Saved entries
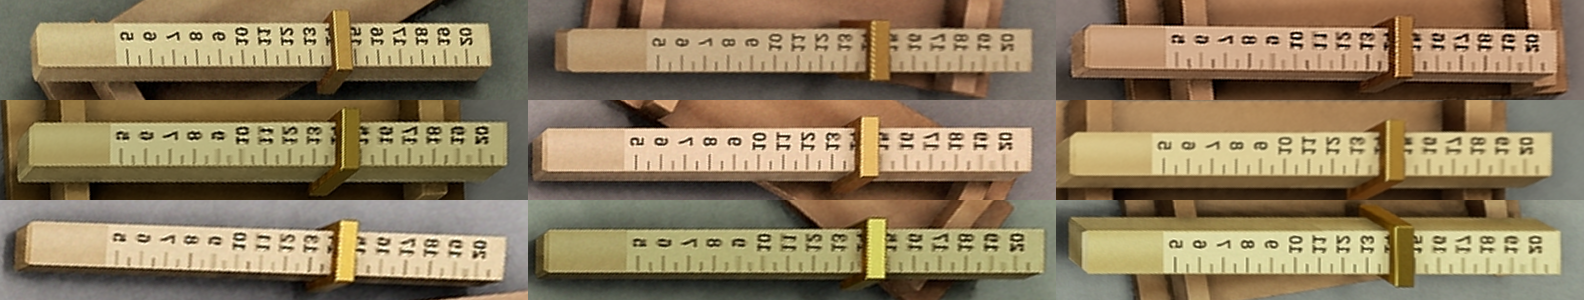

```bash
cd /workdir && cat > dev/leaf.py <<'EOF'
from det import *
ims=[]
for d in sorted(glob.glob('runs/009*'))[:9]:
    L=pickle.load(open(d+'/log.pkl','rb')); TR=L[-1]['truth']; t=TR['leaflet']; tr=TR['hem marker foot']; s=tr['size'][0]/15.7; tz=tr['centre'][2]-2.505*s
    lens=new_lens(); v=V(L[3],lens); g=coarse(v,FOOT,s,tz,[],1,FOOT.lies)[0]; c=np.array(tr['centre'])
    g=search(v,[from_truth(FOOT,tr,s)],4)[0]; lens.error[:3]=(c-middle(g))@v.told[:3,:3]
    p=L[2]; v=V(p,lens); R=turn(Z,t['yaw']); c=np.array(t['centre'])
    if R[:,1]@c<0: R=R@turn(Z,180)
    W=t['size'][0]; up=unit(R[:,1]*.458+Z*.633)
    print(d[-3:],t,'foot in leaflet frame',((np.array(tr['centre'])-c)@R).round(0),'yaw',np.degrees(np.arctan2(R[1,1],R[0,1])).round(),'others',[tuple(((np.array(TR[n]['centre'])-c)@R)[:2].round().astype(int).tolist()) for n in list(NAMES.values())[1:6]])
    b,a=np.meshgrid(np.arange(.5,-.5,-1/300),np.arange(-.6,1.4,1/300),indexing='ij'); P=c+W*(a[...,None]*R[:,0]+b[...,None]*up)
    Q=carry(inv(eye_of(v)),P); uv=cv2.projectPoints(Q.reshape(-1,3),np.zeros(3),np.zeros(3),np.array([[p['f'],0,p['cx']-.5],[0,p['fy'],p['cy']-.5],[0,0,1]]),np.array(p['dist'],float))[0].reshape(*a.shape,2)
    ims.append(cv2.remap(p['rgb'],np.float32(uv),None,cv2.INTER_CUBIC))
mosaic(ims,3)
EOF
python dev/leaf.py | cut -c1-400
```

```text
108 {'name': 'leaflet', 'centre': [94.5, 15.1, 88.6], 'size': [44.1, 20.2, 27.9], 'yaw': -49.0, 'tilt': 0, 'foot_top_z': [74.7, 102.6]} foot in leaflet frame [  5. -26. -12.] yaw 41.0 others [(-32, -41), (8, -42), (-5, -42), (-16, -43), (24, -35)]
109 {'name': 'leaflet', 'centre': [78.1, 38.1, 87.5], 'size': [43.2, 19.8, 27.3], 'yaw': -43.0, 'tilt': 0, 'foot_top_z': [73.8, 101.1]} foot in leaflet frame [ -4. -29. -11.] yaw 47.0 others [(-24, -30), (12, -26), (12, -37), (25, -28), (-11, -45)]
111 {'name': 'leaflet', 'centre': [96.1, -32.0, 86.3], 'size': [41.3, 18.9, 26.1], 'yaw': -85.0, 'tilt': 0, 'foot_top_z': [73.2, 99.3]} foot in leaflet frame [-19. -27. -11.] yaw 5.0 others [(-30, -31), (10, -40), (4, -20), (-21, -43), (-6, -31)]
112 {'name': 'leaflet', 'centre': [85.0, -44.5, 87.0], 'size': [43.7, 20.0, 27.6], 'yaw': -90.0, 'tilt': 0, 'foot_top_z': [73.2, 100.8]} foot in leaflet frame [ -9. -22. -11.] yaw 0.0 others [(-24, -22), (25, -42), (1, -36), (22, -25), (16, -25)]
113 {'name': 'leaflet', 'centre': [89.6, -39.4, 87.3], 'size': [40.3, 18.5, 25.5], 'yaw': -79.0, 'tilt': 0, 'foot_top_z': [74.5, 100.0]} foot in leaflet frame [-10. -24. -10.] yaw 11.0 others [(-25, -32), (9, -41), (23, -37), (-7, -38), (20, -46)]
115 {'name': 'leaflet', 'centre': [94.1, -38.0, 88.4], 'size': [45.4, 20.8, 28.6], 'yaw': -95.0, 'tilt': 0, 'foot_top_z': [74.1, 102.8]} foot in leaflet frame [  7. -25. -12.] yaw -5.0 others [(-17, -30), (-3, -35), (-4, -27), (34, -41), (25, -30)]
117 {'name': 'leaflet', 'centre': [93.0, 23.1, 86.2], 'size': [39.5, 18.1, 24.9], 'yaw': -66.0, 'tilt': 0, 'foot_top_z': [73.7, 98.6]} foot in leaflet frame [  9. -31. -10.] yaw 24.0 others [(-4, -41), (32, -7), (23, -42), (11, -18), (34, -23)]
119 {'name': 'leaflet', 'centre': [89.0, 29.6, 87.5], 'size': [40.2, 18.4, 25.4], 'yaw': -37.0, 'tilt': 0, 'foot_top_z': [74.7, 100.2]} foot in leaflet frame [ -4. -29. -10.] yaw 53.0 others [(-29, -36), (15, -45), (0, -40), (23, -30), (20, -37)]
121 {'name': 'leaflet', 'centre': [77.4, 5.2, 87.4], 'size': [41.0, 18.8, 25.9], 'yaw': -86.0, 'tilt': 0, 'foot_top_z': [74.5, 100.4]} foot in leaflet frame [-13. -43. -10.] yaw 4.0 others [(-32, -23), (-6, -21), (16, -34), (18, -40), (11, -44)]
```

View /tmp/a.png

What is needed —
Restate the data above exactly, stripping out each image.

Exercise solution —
```bash
cd /workdir && cat > dev/leaf.py <<'EOF'
from det import *
ims=[]
for d in sorted(glob.glob('runs/009*'))[:9]:
    L=pickle.load(open(d+'/log.pkl','rb')); TR=L[-1]['truth']; t=TR['leaflet']; tr=TR['hem marker foot']; s=tr['size'][0]/15.7; tz=tr['centre'][2]-2.505*s
    lens=new_lens(); v=V(L[3],lens); g=coarse(v,FOOT,s,tz,[],1,FOOT.lies)[0]; c=np.array(tr['centre'])
    g=search(v,[from_truth(FOOT,tr,s)],4)[0]; lens.error[:3]=(c-middle(g))@v.told[:3,:3]
    p=L[2]; v=V(p,lens); R=turn(Z,t['yaw']); c=np.array(t['centre'])
    if R[:,1]@c<0: R=R@turn(Z,180)
    W=t['size'][0]; up=unit(R[:,1]*.458+Z*.633)
    print(d[-3:],t,'foot in leaflet frame',((np.array(tr['centre'])-c)@R).round(0),'yaw',np.degrees(np.arctan2(R[1,1],R[0,1])).round(),'others',[tuple(((np.array(TR[n]['centre'])-c)@R)[:2].round().astype(int).tolist()) for n in list(NAMES.values())[1:6]])
    b,a=np.meshgrid(np.arange(.5,-.5,-1/300),np.arange(-.6,1.4,1/300),indexing='ij'); P=c+W*(a[...,None]*R[:,0]+b[...,None]*up)
    Q=carry(inv(eye_of(v)),P); uv=cv2.projectPoints(Q.reshape(-1,3),np.zeros(3),np.zeros(3),np.array([[p['f'],0,p['cx']-.5],[0,p['fy'],p['cy']-.5],[0,0,1]]),np.array(p['dist'],float))[0].reshape(*a.shape,2)
    ims.append(cv2.remap(p['rgb'],np.float32(uv),None,cv2.INTER_CUBIC))
mosaic(ims,3)
EOF
python dev/leaf.py | cut -c1-400
```

```text
108 {'name': 'leaflet', 'centre': [94.5, 15.1, 88.6], 'size': [44.1, 20.2, 27.9], 'yaw': -49.0, 'tilt': 0, 'foot_top_z': [74.7, 102.6]} foot in leaflet frame [  5. -26. -12.] yaw 41.0 others [(-32, -41), (8, -42), (-5, -42), (-16, -43), (24, -35)]
109 {'name': 'leaflet', 'centre': [78.1, 38.1, 87.5], 'size': [43.2, 19.8, 27.3], 'yaw': -43.0, 'tilt': 0, 'foot_top_z': [73.8, 101.1]} foot in leaflet frame [ -4. -29. -11.] yaw 47.0 others [(-24, -30), (12, -26), (12, -37), (25, -28), (-11, -45)]
111 {'name': 'leaflet', 'centre': [96.1, -32.0, 86.3], 'size': [41.3, 18.9, 26.1], 'yaw': -85.0, 'tilt': 0, 'foot_top_z': [73.2, 99.3]} foot in leaflet frame [-19. -27. -11.] yaw 5.0 others [(-30, -31), (10, -40), (4, -20), (-21, -43), (-6, -31)]
112 {'name': 'leaflet', 'centre': [85.0, -44.5, 87.0], 'size': [43.7, 20.0, 27.6], 'yaw': -90.0, 'tilt': 0, 'foot_top_z': [73.2, 100.8]} foot in leaflet frame [ -9. -22. -11.] yaw 0.0 others [(-24, -22), (25, -42), (1, -36), (22, -25), (16, -25)]
113 {'name': 'leaflet', 'centre': [89.6, -39.4, 87.3], 'size': [40.3, 18.5, 25.5], 'yaw': -79.0, 'tilt': 0, 'foot_top_z': [74.5, 100.0]} foot in leaflet frame [-10. -24. -10.] yaw 11.0 others [(-25, -32), (9, -41), (23, -37), (-7, -38), (20, -46)]
115 {'name': 'leaflet', 'centre': [94.1, -38.0, 88.4], 'size': [45.4, 20.8, 28.6], 'yaw': -95.0, 'tilt': 0, 'foot_top_z': [74.1, 102.8]} foot in leaflet frame [  7. -25. -12.] yaw -5.0 others [(-17, -30), (-3, -35), (-4, -27), (34, -41), (25, -30)]
117 {'name': 'leaflet', 'centre': [93.0, 23.1, 86.2], 'size': [39.5, 18.1, 24.9], 'yaw': -66.0, 'tilt': 0, 'foot_top_z': [73.7, 98.6]} foot in leaflet frame [  9. -31. -10.] yaw 24.0 others [(-4, -41), (32, -7), (23, -42), (11, -18), (34, -23)]
119 {'name': 'leaflet', 'centre': [89.0, 29.6, 87.5], 'size': [40.2, 18.4, 25.4], 'yaw': -37.0, 'tilt': 0, 'foot_top_z': [74.7, 100.2]} foot in leaflet frame [ -4. -29. -10.] yaw 53.0 others [(-29, -36), (15, -45), (0, -40), (23, -30), (20, -37)]
121 {'name': 'leaflet', 'centre': [77.4, 5.2, 87.4], 'size': [41.0, 18.8, 25.9], 'yaw': -86.0, 'tilt': 0, 'foot_top_z': [74.5, 100.4]} foot in leaflet frame [-13. -43. -10.] yaw 4.0 others [(-32, -23), (-6, -21), (16, -34), (18, -40), (11, -44)]
```

View /tmp/a.png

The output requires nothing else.